For me it is a no-brainer to reach for COBIT first and most often:
ITIl vs COBIT perspectives

  1. Purpose. ITIL is an ITSM framework. COBIT is an IT practice (and now governance) framework. ITSM has grown to mean "all of IT management seen from a service perspective" but that service slant or bias remains. COBIT is intended to be a comprehensive description of all IT practices. It may not do that perfectly but it comes much closer than ITIL because it doesn't constrain itself to ITSM. Which leads us to...
  2. Coverage. According to “Aligning CobiT® 4.1, ITIL® V3 and ISO/IEC 27002 for Business Benefit” which was issued jointly by ISACA and OGC (co-written by the ITIL Refresh Chief Editor and reviewed by the ITIL Chief Architect), ITIL covers less than half of COBIT's range and only completely covers about a quarter of the practices (8 of the 34 COBIT processes) ...and that's COBIT 4.1. I bet COBIT 5 opens the gap even further.
  3. Rigour.

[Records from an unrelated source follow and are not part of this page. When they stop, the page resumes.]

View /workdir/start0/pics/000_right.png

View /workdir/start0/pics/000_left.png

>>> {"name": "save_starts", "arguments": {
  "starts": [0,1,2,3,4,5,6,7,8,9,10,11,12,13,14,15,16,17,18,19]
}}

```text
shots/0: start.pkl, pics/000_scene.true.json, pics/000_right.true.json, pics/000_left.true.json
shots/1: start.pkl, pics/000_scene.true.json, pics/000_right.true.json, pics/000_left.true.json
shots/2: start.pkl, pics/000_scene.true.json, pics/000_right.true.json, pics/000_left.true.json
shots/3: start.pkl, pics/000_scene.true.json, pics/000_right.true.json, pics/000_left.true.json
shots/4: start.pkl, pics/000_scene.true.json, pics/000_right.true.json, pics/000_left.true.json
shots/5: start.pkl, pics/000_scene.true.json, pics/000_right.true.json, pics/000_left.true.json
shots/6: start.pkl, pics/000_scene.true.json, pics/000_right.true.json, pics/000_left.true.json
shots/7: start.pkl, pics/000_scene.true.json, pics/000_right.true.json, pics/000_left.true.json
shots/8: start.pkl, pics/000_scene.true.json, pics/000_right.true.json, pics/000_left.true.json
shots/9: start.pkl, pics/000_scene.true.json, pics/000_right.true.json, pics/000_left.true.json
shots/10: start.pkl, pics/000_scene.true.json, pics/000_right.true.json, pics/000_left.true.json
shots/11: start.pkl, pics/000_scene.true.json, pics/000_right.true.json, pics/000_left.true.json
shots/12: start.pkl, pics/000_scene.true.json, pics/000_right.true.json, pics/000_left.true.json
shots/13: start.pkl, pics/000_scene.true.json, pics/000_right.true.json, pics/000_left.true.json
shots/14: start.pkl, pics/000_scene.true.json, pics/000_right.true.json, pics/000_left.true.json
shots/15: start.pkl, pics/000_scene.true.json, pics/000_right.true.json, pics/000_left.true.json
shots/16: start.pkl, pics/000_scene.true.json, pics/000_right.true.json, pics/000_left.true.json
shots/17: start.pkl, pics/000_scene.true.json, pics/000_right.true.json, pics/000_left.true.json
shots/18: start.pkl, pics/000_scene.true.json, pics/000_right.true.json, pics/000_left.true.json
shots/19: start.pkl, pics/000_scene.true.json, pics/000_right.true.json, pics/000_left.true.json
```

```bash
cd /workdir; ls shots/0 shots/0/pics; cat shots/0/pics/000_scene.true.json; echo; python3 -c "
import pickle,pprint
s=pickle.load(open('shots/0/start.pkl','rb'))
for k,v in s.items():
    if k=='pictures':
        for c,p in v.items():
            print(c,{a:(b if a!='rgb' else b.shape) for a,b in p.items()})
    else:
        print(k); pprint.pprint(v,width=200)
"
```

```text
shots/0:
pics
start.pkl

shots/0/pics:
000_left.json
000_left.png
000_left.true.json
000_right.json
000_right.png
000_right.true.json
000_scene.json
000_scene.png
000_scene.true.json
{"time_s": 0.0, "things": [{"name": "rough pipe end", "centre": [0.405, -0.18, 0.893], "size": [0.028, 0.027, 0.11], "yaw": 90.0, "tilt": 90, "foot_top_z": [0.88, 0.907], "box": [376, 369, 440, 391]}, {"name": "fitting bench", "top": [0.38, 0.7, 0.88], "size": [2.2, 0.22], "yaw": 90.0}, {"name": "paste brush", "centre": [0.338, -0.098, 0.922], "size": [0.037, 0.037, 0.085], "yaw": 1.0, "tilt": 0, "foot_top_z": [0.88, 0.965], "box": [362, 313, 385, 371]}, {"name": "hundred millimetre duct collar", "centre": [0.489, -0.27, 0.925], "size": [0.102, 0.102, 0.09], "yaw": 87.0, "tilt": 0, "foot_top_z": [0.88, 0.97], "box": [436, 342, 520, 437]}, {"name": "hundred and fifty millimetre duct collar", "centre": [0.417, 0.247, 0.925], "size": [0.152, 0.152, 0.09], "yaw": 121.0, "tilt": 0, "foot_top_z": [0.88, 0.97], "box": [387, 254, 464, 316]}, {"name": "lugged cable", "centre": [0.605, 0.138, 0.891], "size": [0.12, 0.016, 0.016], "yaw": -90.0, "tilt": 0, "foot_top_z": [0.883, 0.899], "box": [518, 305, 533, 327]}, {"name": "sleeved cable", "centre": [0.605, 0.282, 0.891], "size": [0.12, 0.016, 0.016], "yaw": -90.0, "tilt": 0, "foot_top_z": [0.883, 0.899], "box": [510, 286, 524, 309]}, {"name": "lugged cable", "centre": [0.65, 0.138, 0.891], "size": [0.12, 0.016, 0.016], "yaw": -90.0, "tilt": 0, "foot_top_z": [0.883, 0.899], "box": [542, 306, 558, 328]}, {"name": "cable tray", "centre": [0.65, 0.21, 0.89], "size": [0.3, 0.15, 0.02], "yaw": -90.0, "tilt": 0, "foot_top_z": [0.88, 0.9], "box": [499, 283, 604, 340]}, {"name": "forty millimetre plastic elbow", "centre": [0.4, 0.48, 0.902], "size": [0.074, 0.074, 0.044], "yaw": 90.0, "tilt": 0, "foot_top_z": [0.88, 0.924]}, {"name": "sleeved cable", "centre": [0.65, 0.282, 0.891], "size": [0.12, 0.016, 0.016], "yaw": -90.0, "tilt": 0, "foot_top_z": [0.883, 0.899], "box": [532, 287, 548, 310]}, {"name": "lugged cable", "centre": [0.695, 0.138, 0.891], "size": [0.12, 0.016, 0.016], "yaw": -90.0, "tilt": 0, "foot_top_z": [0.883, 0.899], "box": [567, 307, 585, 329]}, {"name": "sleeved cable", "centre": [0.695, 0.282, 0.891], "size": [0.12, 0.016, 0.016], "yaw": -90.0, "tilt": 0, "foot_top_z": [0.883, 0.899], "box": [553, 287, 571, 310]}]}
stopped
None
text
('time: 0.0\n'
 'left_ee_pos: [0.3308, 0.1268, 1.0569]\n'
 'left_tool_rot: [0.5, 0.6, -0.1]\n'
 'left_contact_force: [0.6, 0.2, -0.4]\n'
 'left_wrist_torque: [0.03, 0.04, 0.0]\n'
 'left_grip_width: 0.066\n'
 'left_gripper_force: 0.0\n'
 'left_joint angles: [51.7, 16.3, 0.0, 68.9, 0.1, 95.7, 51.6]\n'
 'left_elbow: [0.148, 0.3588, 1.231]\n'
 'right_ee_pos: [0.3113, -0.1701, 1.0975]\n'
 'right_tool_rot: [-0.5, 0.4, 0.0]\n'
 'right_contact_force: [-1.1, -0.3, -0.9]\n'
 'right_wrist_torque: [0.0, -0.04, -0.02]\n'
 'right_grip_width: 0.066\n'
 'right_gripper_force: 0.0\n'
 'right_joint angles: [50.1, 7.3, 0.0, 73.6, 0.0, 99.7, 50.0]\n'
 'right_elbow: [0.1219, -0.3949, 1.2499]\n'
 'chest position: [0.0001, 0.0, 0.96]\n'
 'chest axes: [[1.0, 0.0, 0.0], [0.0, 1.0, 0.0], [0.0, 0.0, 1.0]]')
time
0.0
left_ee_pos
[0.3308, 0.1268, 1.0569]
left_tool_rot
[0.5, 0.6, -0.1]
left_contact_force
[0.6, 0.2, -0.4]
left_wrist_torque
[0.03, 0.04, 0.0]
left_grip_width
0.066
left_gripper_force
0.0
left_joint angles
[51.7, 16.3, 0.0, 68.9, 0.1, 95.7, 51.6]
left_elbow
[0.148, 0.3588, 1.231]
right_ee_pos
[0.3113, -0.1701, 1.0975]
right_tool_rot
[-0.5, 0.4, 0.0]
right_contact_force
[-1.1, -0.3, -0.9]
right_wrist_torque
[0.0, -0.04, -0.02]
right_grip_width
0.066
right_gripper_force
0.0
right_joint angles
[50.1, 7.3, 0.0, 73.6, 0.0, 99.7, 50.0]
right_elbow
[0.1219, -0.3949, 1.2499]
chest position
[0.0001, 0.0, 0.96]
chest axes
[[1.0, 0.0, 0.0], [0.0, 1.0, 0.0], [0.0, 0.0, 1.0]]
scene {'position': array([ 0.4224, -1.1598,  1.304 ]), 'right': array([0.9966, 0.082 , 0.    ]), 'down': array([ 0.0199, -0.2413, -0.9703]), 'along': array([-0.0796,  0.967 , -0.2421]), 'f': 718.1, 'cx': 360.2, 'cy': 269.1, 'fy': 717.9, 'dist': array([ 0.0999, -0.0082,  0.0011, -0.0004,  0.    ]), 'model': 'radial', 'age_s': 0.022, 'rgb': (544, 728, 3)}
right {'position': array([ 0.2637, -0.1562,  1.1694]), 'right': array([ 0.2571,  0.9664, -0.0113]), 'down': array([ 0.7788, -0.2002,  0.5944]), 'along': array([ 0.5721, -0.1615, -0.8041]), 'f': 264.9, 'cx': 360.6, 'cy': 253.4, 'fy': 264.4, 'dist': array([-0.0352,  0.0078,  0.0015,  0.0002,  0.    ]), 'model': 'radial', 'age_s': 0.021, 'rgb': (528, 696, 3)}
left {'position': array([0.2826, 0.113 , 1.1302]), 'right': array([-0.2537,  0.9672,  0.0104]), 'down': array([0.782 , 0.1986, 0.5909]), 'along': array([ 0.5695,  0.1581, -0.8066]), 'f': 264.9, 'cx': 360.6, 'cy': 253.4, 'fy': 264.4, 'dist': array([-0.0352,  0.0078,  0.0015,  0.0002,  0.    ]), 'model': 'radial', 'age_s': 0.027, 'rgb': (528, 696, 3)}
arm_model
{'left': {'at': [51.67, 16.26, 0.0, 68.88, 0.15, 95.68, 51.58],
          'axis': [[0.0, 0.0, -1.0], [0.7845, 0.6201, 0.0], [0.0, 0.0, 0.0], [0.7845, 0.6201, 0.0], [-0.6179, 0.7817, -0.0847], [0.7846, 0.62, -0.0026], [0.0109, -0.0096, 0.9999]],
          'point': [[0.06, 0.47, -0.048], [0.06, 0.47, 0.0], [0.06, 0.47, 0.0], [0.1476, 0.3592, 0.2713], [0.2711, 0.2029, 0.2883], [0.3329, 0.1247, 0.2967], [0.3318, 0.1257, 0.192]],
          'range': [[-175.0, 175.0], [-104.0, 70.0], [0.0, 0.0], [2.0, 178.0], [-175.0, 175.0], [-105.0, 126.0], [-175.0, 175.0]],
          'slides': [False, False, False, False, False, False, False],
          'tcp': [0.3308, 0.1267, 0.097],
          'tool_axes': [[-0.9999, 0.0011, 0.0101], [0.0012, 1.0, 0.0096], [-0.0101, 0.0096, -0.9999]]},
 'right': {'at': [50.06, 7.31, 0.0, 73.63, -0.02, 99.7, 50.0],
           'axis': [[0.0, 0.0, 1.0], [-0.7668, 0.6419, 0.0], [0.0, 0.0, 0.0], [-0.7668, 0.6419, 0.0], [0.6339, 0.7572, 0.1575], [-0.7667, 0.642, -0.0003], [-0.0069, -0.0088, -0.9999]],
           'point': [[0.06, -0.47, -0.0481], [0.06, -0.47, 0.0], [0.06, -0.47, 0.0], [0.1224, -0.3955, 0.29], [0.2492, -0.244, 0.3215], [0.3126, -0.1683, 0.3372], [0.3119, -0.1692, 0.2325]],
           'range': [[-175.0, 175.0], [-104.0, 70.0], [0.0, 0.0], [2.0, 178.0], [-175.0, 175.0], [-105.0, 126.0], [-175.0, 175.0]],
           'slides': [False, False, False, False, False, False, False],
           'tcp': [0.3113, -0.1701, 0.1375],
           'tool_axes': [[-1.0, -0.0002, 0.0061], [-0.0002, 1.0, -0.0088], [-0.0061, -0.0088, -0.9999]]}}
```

ITIL is the Hitchhikers' Guide, COBIT is the Encyclopaedia . ITIL's narrative style (no really, compared to other frameworks it is downright chatty) may appeal, but as a foundation for my consulting activities the rigour and structure of COBIT is more dependable and useful. COBIT is systematically numbered; and every entity has a consistent structure. I actually find the formal COBIT structure much easier to use than the ITIL rambling: I find answers quicker, I get clearer concepts with less confusion, and I frame things readily.
  4. Benchmark. You can assess against COBIT; it has clearly defined requirements. That was one of COBIT's early drivers for adoption: auditing IT for SOx compliance. COBIT auditors/assessors are certified (CISA). To assess against ITIL you need to go to proprietary benchmarks (including TIPA, not to be confused with my Tipu). ISO20000 compliance is not the same thing as ITIL "compliance".
  5. Credibility. COBIT is written by a team, not a couple of authors per book. The same team for all the books. And then the list of all COBIT contributors and reviewers runs to pages. It is owned and published by a not-for-profit membership body set up and run by auditors, process geeks and security wonks. Its governance (and discretion) rocks. Unfortunately ISACA is American-centred but you can't have everything.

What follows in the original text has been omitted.